On the other hand, the scientists could identify certain genes in H. heurippa that were most similar to the corresponding in genes in one of the two other species--just as you'd expect from hybrids.

Then the scientists did a Frankenstein-meets-Darwin experiment. They tried to recreate H. heurippa all over again. They mated H. melpomene and H. cydno, and produced hybrids. In the first generation, the female hybrids were all sterile--a common result of interbreeding. But this did not mean the experiment was over. The male hybrids could still breed with the females of the original species. After a few generations of interbreeding this way, the scientists produced butterflies that looked remarkably like H. heurippa and could now breed among themselves. While fertile hybrids are also familiar to biologists, they tend to produce a jumble of offspring, many of which look more like their pure-bred ancestors. Not so for the new butterflies. They consistently produced offspring that also looked like H. heurippa.

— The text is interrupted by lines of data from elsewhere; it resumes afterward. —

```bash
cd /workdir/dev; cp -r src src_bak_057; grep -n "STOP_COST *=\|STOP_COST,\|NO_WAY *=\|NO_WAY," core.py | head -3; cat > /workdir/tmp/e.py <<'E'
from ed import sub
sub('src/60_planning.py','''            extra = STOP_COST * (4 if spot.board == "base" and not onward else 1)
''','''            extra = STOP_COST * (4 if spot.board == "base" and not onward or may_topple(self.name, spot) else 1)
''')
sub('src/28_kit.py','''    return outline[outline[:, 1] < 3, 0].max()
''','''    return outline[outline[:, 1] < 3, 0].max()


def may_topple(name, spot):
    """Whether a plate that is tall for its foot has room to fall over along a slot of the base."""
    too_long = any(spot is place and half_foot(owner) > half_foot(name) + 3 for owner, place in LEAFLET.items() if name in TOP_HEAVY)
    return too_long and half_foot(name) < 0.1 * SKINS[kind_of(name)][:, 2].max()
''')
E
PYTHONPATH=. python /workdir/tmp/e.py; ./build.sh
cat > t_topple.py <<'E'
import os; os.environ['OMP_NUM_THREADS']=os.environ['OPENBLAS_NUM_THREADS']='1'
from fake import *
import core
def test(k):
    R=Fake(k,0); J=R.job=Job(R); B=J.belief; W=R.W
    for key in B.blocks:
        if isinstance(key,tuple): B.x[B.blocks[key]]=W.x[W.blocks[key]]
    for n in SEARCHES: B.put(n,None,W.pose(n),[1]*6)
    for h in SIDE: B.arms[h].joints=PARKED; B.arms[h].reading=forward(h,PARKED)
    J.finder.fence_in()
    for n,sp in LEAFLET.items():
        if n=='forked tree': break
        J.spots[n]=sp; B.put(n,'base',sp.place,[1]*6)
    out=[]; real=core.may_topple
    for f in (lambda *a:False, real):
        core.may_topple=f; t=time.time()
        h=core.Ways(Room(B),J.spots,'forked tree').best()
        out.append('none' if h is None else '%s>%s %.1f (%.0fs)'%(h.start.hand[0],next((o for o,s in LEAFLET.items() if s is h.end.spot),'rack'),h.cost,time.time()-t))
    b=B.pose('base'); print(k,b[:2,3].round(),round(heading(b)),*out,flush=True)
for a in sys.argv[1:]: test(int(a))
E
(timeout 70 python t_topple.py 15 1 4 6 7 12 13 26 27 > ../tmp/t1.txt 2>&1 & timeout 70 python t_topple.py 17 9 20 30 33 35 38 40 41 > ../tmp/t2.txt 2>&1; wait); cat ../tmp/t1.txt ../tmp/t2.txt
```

Even if hybrids can produce a stable line of offspring like themselves, they may not actually do so. If the hybrids are willing to mate with their parental species, they may simply merge back together. In the final part of their study, the scientists showed that this was not happening in H. heurippa. They observed how likely butterflies from each species would be to mate with other species. All three showed a strong preference for their own. The key to their preference seems to be those beautiful bands on their wings. The scientists covered over each of the bands on female butterflies to see how the new look affected how males decided to court. Removing either the red or yellow bands made male H. heurippa less likely to try to woo a female.

This research is intriguing on a lot of levels (more details appear in a paper in the Journal of Evolutionary Biology). The researchers propose a path to the origin of species from hybrids, one that the theorists haven't thought about before. And who knows how many other species might have formed that way. As I wrote here, the human and chimpanzee genomes contain hints that our ancestors may have interbred millions of years ago. Did they create some new hybrid species? It's possible that mate choice in primates is just too different from that in butterflies. We may not be so easily controlled by visual cues like colored stripes.

But I cringed when I looked at the map in the paper showing the distribution of the three species. H. heurippa exists in only in one stretch of Andean foothills and nowhere else in the world. Passion-vine butterflies can only lay their eggs on a single species of passion vine, because they have evolved defenses against that particular plant and can't feed on other passion vines. If its habitat or host plant should disappear, this wonderful natural experiment in evolution may will disappear as well.